Performance Comparison Analysis on Weather Prediction using LSTM and TKAN
Keywords:
LSTM, Temporal Kolmogorov Arnold Network, Prediction, Performance comparison, TKANAbstract
The development of machine learning methods in the last few decades has shown great potential in various predictive applications, including in domains such as financial prediction, medical diagnosis, and big data analysis. One of the most widely used methods in prediction tasks is Long Short-Term Memory (LSTM). LSTM has become popular because of its ability to handle time series data by retaining relevant information in the long term and the ability to forget irrelevant information through the forget-gate mechanism. However, along with the development of technology and the need to improve accuracy and efficiency, new methods such as the Kolmogorov Arnold Network (KAN) have emerged.
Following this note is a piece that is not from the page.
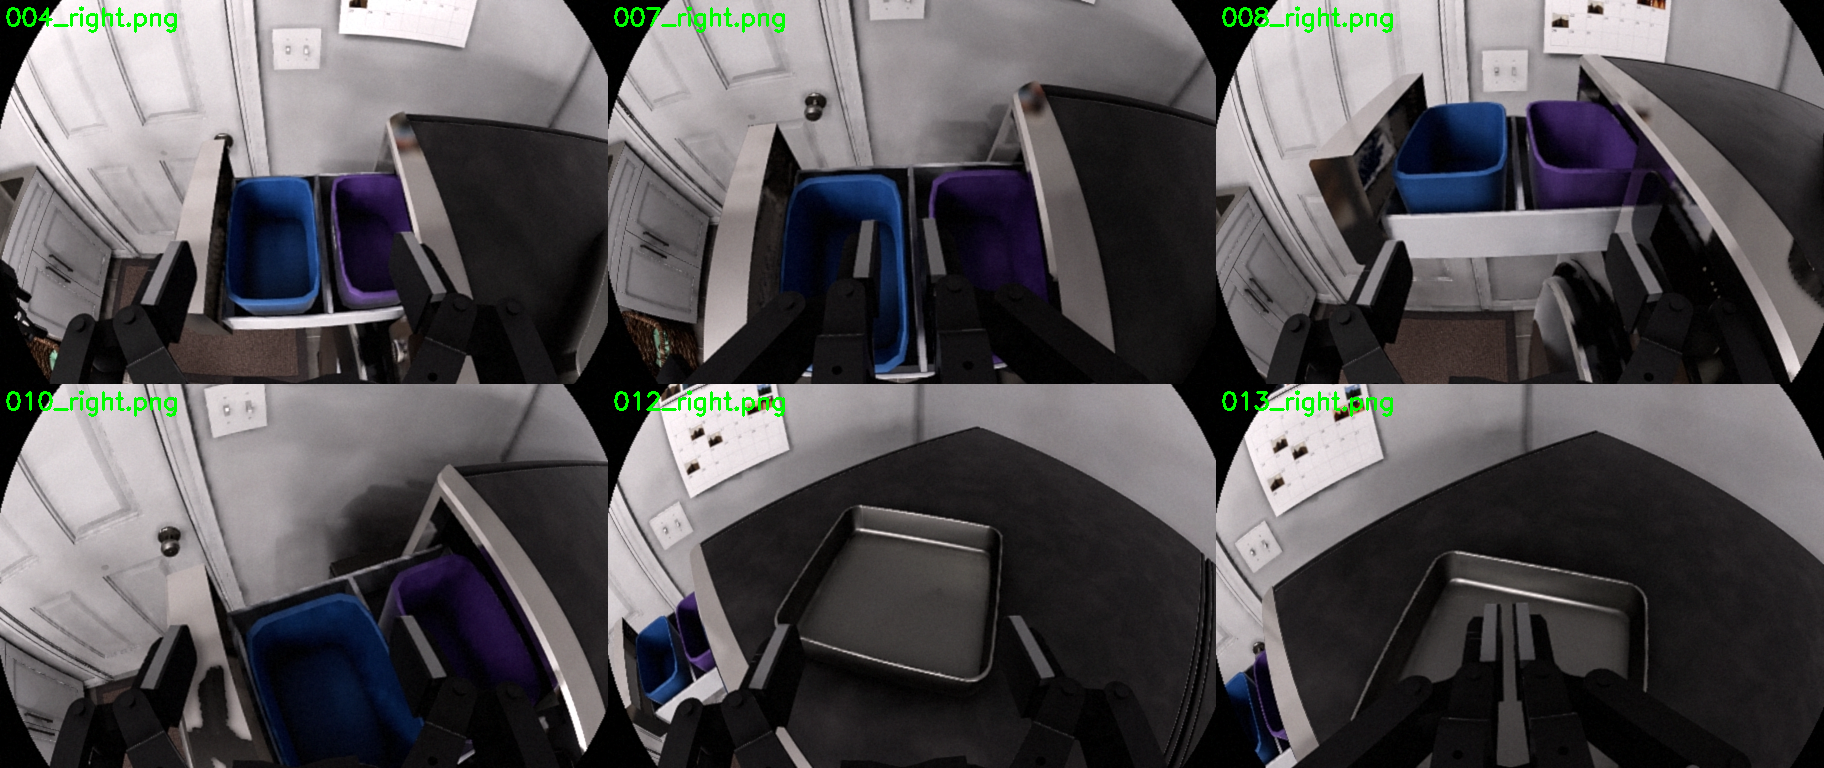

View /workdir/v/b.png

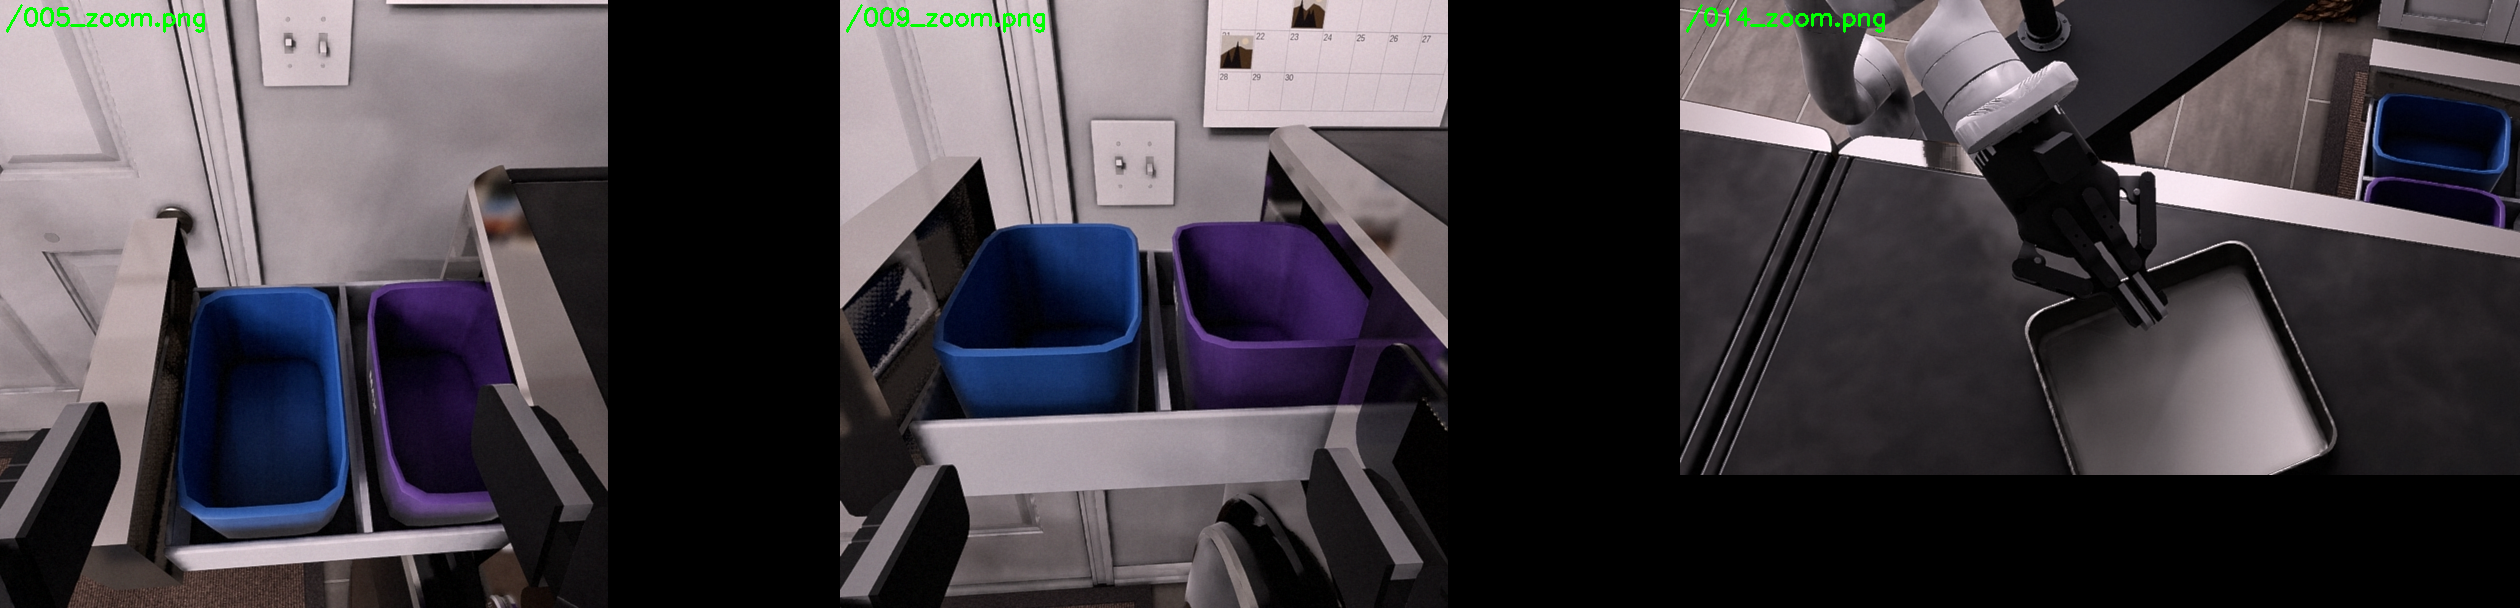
KAN was then developed into the Temporal Kolmogorov Arnold Network (TKAN), which was designed to match or even surpass the performance of LSTM. The TKAN architecture has produced significant improvements in the management of both new and historical information. Because of this capability, TKAN can excel in multi-step predictions, demonstrating a clear advantage over conventional models such as LSTM and GRU, particularly in the context of long-term forecasting. This research goal is to give insight into the comparison of both the TKAN and LSTM models for weather prediction using model loss and mean absolute error evaluation (MAE). The model for both LSTM and TKAN achieved 0.09 and 0.11 for model loss and 0.08 and 0.96 for MAE.